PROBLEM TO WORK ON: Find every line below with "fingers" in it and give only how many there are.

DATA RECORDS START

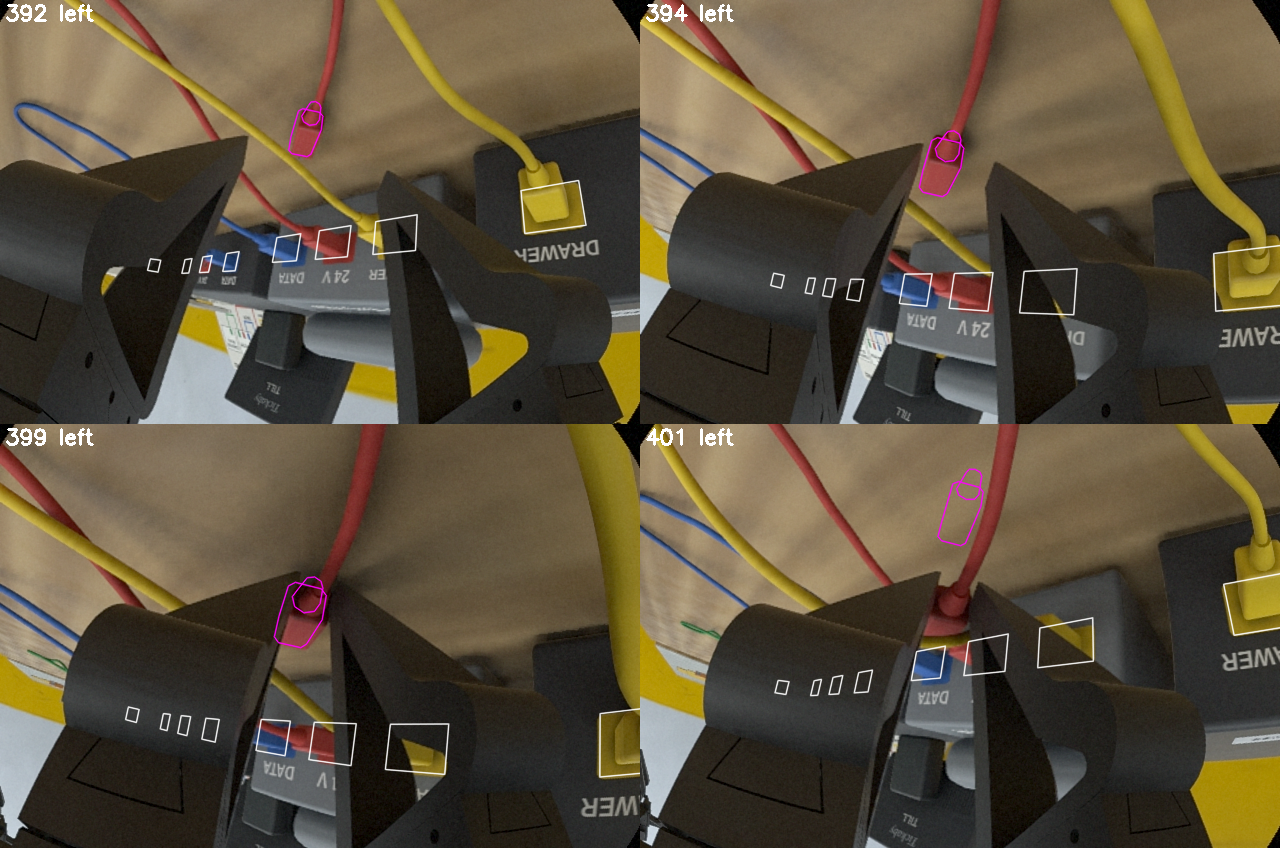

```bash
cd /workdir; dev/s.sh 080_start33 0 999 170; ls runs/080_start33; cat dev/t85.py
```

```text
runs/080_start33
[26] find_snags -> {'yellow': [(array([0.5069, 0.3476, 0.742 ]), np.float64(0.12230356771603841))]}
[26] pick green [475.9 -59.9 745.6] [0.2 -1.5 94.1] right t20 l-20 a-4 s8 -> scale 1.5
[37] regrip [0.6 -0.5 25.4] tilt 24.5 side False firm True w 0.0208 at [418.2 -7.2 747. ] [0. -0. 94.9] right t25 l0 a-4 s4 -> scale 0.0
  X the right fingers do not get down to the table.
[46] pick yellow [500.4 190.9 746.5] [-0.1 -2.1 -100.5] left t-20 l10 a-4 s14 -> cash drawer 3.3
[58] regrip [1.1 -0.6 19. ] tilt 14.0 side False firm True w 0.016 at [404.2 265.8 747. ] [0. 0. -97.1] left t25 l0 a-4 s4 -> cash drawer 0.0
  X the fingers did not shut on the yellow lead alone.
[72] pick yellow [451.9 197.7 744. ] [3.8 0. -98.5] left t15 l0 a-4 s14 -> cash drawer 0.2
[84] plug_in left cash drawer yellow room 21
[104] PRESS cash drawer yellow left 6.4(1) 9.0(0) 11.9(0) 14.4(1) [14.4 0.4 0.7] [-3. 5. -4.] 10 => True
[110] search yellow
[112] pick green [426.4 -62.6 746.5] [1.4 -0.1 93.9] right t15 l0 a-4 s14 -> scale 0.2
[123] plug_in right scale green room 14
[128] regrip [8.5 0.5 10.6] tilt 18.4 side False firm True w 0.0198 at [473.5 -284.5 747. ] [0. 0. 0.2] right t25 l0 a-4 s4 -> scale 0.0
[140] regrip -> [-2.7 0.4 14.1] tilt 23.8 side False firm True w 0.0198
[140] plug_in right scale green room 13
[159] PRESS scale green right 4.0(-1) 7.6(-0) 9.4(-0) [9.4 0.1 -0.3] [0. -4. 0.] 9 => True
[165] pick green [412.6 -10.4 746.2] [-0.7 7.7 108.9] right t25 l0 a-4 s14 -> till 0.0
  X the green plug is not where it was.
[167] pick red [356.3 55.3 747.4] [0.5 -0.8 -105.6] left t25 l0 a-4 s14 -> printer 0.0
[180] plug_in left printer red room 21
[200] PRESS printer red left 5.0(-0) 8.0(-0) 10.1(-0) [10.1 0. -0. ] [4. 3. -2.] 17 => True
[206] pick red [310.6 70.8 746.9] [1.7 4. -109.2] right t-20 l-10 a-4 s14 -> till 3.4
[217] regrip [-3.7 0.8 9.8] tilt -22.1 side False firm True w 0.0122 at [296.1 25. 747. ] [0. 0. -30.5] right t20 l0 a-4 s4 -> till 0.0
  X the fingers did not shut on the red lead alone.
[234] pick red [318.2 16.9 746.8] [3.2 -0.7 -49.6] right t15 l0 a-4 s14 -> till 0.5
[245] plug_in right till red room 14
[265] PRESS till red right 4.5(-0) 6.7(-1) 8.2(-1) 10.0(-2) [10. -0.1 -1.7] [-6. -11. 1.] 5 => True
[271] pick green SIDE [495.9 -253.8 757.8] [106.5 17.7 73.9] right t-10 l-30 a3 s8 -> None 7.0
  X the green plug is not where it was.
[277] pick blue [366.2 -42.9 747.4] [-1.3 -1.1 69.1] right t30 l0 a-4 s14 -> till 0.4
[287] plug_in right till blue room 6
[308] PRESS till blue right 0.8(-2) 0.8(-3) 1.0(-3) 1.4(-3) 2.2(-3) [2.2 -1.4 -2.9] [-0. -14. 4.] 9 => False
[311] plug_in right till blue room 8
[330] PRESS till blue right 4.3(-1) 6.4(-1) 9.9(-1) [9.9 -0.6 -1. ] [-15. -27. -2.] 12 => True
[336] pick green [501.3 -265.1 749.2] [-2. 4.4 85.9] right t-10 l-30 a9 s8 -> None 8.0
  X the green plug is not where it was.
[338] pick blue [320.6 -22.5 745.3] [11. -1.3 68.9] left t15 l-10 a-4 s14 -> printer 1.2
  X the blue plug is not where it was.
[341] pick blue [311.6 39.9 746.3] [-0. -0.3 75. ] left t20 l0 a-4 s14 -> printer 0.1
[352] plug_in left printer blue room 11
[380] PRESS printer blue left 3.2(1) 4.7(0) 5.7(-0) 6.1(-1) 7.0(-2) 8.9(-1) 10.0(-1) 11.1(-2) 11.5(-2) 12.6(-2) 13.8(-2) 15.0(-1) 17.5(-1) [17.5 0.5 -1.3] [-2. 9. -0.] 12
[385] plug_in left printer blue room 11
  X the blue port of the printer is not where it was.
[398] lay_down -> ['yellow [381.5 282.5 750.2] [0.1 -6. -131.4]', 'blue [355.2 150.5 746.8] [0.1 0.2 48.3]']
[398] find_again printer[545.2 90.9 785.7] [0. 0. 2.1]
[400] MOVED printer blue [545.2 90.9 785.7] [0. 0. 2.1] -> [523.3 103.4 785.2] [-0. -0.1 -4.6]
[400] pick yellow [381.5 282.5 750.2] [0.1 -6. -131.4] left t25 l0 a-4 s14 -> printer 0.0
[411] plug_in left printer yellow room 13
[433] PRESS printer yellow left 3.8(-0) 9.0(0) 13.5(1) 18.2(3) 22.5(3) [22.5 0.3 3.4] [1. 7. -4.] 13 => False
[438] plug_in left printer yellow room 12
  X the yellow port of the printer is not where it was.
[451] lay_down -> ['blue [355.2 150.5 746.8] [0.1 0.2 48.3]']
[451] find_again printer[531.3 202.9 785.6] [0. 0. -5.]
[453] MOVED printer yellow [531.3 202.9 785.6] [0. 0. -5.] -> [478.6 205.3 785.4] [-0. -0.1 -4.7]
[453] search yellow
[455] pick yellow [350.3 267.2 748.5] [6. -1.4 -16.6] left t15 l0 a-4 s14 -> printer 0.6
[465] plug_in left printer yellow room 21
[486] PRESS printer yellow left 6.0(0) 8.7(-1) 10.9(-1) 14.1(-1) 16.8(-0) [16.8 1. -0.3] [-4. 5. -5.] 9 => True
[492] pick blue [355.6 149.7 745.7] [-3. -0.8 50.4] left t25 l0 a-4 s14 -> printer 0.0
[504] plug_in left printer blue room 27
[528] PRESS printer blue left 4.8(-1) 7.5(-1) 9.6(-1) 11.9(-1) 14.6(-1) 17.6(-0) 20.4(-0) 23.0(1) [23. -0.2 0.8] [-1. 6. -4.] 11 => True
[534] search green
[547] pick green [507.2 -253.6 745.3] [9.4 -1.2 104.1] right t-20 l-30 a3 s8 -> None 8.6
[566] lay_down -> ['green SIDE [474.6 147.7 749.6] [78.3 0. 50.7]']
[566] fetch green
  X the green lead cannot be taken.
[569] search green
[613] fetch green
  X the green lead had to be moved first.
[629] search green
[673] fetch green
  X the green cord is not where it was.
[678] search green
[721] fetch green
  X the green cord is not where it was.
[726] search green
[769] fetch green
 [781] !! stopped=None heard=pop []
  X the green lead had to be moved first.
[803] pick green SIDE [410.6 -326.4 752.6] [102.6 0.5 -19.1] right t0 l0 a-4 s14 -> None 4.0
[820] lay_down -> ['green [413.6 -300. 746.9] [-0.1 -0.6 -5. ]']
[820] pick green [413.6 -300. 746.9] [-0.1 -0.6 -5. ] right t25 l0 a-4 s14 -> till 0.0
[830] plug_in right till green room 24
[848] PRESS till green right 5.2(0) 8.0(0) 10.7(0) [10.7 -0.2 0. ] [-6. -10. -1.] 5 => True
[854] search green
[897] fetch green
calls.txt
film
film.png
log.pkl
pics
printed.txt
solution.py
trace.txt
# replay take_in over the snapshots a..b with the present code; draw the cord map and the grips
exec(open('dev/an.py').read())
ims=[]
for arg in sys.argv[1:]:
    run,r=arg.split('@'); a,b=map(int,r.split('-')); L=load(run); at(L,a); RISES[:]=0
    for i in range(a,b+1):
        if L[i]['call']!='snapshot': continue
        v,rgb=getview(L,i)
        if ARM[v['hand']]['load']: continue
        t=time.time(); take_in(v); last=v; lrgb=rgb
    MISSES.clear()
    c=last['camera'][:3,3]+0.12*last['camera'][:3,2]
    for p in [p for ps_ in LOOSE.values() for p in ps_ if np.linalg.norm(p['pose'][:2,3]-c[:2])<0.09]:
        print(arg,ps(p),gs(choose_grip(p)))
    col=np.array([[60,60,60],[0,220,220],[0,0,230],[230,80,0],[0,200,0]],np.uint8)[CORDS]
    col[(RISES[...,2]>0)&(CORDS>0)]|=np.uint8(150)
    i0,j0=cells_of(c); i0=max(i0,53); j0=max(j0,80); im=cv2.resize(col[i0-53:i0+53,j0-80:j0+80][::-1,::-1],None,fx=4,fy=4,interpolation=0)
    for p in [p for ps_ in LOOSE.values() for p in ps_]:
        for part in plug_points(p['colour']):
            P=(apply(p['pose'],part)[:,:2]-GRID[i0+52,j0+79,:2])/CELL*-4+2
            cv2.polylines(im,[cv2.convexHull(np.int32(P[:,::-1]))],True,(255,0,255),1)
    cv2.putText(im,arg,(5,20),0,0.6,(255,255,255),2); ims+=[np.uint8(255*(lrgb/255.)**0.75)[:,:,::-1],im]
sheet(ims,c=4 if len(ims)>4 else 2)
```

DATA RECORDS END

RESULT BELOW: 3